ヘンケは持続可能性(Sutainability)という言葉を引き合いに出す。だいぶ食傷気味な言葉だが、丁寧に見ると確かに、と思うのだ。1987年にブルントランド委員会が提唱した「将来の世代が自らのニーズを満たす能力を損なうことなく、現在のニーズを満たす」という定義を下敷きに、ヘンケの主張はこの現在と未来のニーズが均衡するように構築および修復を計画するべきだ、と力説するのだ。そして、最後にこうまとめる。

Reflexive Repair(再帰的修復)とは、修理そのものを見直すことであり、近代の社会技術構造に組み込まれた権力、規模、時間の複雑な相互作用を通じて、インフラのグローバリズムの結果を考慮する倫理を目指すものである。

チェックリスト、そしてグッドデザイン賞2023をみる

結論には、冒頭に書いた「修復が何かを維持するものであるならば、一体何が維持されているのか?」という問いとともに、ツールキットを質問形式にしたチェックリストが3つ明快に書かれている。

そのやりかたがよいのかどうか、を振り返るための項目とも言えるだろう。ある意味、日頃行うプロジェクトのデザインにも応用できそうだ。

  • 第一に、提案された修理は既存の権力構造を大きく再生産するのか、それとも既存のインフラに組み込まれた不平等や不公正を是正しようとするものなのか。

  • 第二に、修理案は、インフラストラクチャの物質的・言説的形状によって最も中心的な影響を受ける人々、コミュニティ、生態系を考慮しているのだろうか。誰が利害関係を持ち、彼らに発言権が与えられているのか。

  • 第三に、提案されたソリューションは、可能な未来、特に私たち自身や未来の世代のために望むことを想像できる未来を制限したり、閉ざしたりしていないだろうか。

その視点で、最後に、先週発表されたグッドデザイン賞2023を見てみよう。神山まるごと高専や、春日台センターセンターオーガニック直売所タネトといった、私的に好きな取り組みも当然あるが、あくまで視点は「修復」。
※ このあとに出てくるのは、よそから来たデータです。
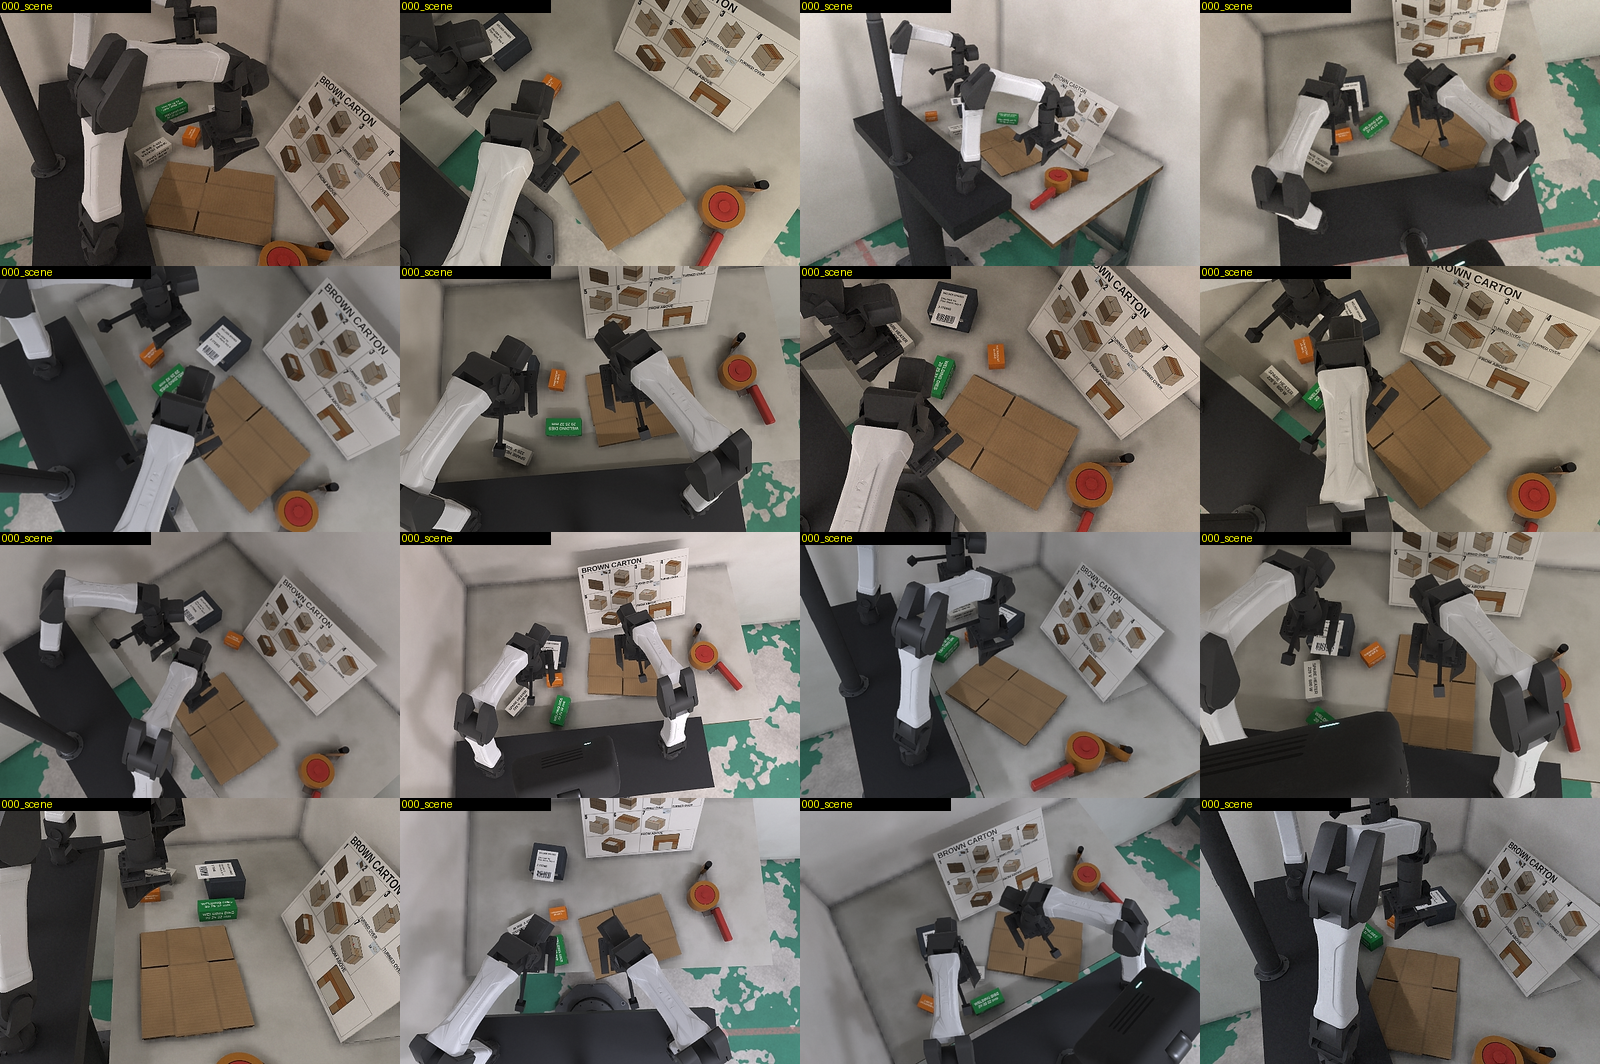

特に響いた3つの取り組みを並べて、この記事を締め括ろうと思う。2024は雲ノ平トレイルクラブや、Fikseのような取り組みも入ってくるのでは…という願いを込めて。

52間の縁側
庭の水やりや風呂の掃除、というメンテナンス行為も介しながら、みんなが「お互い様」で、自由に縁側を行き来しているような試みにグッとくる。

Yahoo!ショッピング「おトク指定便」
「早ければ早いほどよい」という価値観を見直し、ドライバー、ストアへの負荷など、様々な不均衡を調節する。そんなに急ぐ場面はないし、納得。

きみ辞書
最初に辞書を引く言葉が、自分の名前というのにやられた。原価、校正、流通、販売の既存のインフラを調節・修復しながら、未来をつくる試みである。「いくらになってもいいから売ってほしい」という声に胸を打たれる。